1. Use of [**] Cells. Service Provider agrees that:
1.1 it shall only use [**] Cells in the course of performing its obligations under this Agreement;
1.2 it shall not transfer [**] Cells to, or use [**] Cells on behalf of, any Third Parties other than Permitted Subcontractors; and
1.3 it shall not use [**] Cells for its own benefit other than in the course of performing its obligations under this Agreement.

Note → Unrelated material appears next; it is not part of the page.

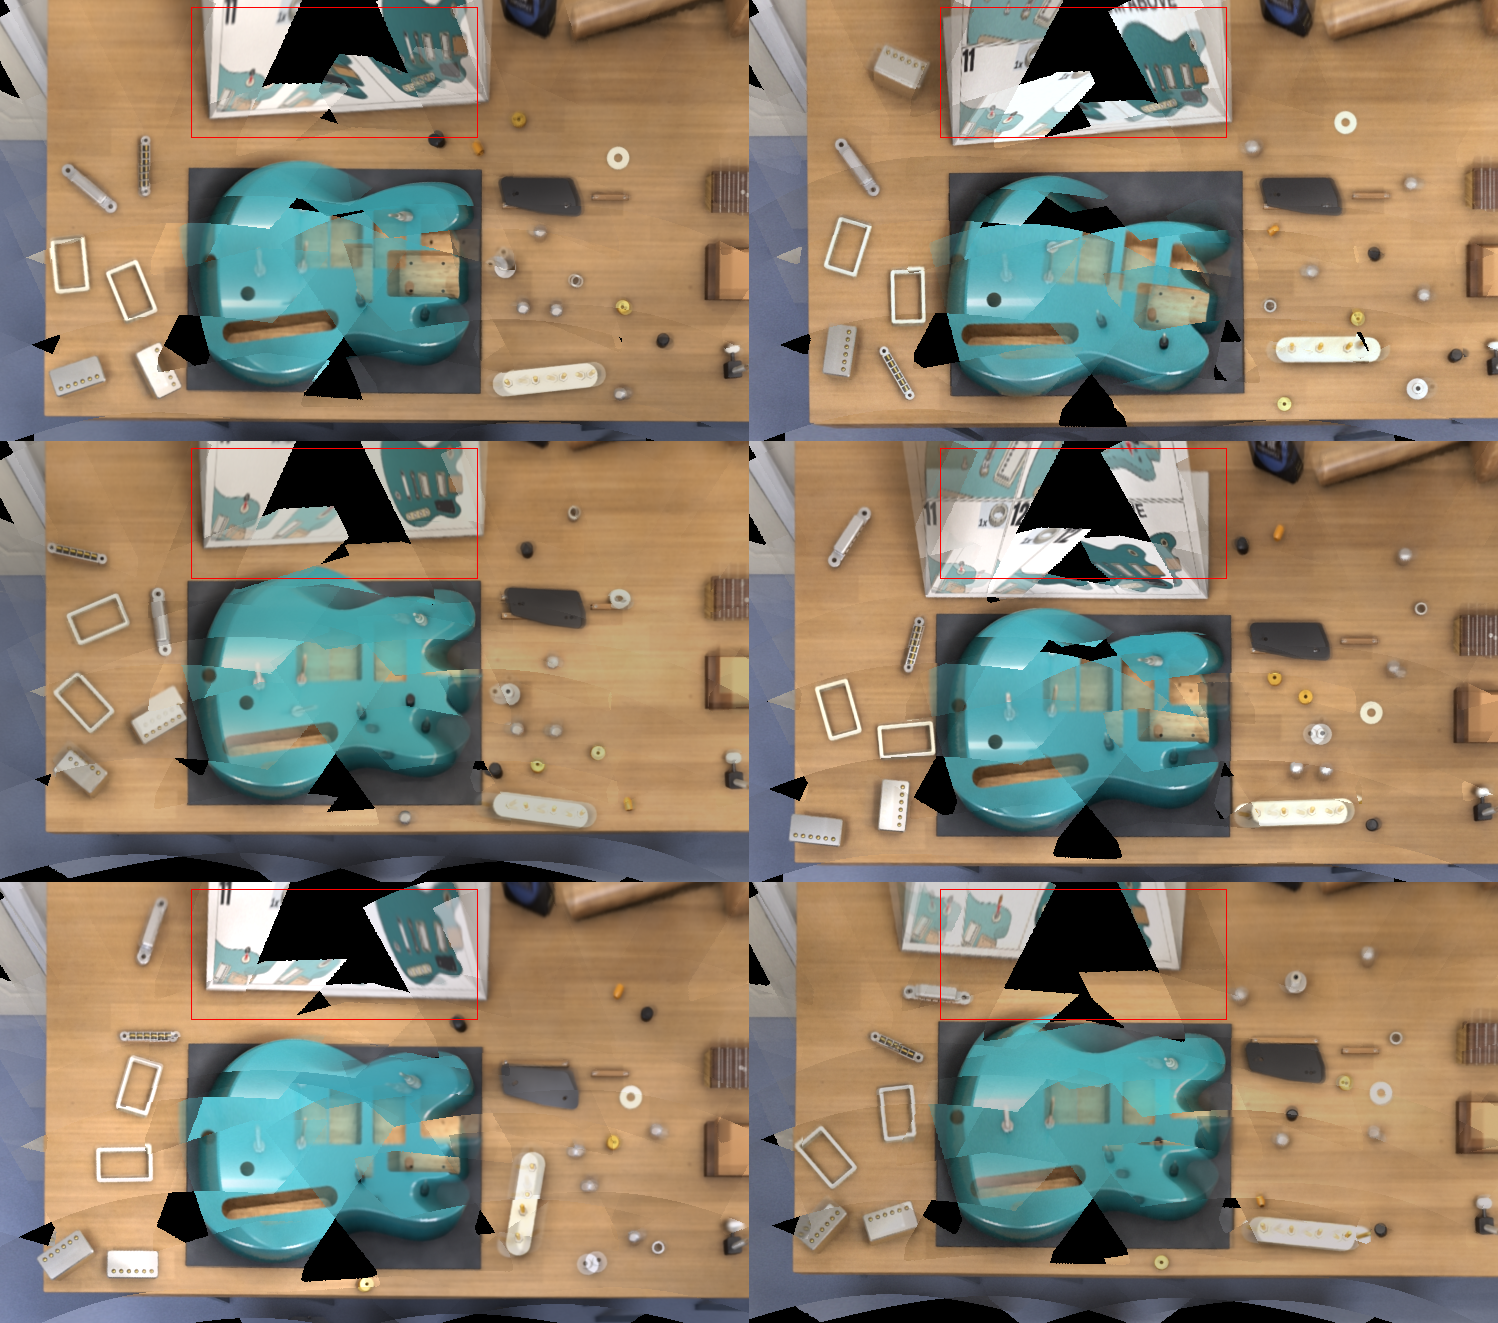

2. Termination of Service Provider’s Rights to Use [**] Cells. If Service Provider uses [**] Cells other than as permitted under this Part E, AstraZeneca may terminate Service Provider’s right to use [**] Cells upon [**] written notice, unless Service Provider cures the non-compliant activities and provides clear written evidence of such cure to AstraZeneca.
3. Consequences of Termination. Following any termination of Service Provider’s rights to use [**] Cells pursuant to paragraph 2, or following expiry or termination of this Agreement, Service Provider will return to AstraZeneca or destroy all [**] Cells in its possession within [**] of and will certify such return or destruction in writing to AstraZeneca.
4. Compliance with Laws. Service Provider shall comply with all Applicable Laws and Regulations and cGMP in connection with its performance of Services involving the use of [**] Cells.